Esses grupos progressistas que se uniram para combater a iniciativa dos fiéis católicos têm o frequente costume de convocar e evocar a “sociedade civil organizada” para suas ações e protestos. Quando, porém, outros membros da sociedade civil organizam-se e manifestam-se contrariamente à sua vontade, o furor é ouvido a quilômetros e a tolerância é posta na gaveta das conveniências momentâneas. Insultos voaram contra a atitude dos católicos.

Em 5 de setembro, reuniram-se em Londrina o arcebispo de Curitiba (que é grão-chanceler da PUCPR), o arcebispo de Londrina, a reitoria e membros da diretoria da PUCPR – inclusive da Diretoria de Identidade – e os membros do DCE da universidade. Decidiu-se adiar o evento em aproximadamente um mês e inserir na organização um teólogo católico “para garantir o alinhamento com os princípios da Igreja e da Universidade”, segundo uma nota da universidade. O texto ainda pontua que “a reflexão acerca de tais temáticas [LGBT] torna-se inevitável no interior da Universidade Católica e será realizada sempre à luz do Evangelho e da Tradição da Igreja”.

Eis o problema. Consideremos duas das palestrantes do evento, Débora Anhaia de Campos e Mel Campos. A primeira, médica em uma unidade de saúde do município, é uma notória militante do PSol e da descriminalização do aborto, e intensa opositora da Igreja Católica. A segunda palestrante é – e isso pode-se verificar na descrição do próprio evento LGBT – “trans, ativista e militante nas áreas da saúde e direitos humanos, atriz e produtora cultural”. Ambas opuseram-se publicamente, na Câmara Municipal de Londrina, à instituição do Dia do Nascituro (criado pela CNBB) no calendário oficial do município, vociferando palavras que constrangeriam o mais liberal dos leitores. Não bastasse a apresentação destes fatos, ambas são manifestas entusiastas da ideologia de gênero.

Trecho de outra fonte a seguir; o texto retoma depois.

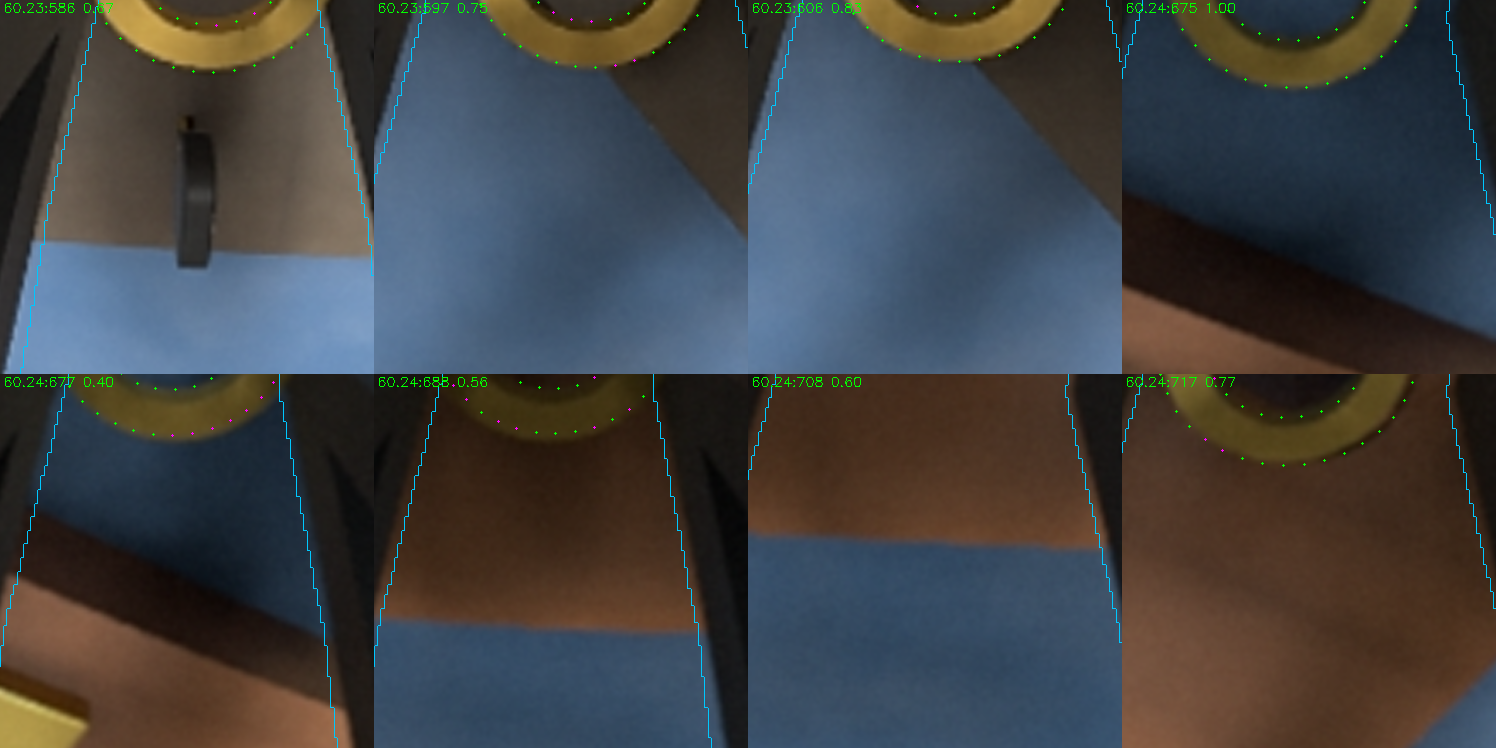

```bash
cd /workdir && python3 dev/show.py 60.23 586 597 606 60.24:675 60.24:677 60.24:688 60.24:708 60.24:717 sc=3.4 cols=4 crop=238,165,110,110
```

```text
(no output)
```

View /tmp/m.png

A decisão do colegiado formado às pressas para resolver a questão colide contra um muro imenso, que na verdade é uma catedral. O estatuto da PUCPR, respectivamente em seus artigos 2.º e 5.º, estabelece que a universidade “se rege pelas disposições do Direito Canônico, pela Constituição Apostólica sobre as Universidades Católicas” (a Ex Corde Ecclesiae) e “inspira-se nos princípios da Igreja Católica”. Estes três esteios, amplos e profundos, devem necessariamente ser obedecidos à risca, quer concordem ou não.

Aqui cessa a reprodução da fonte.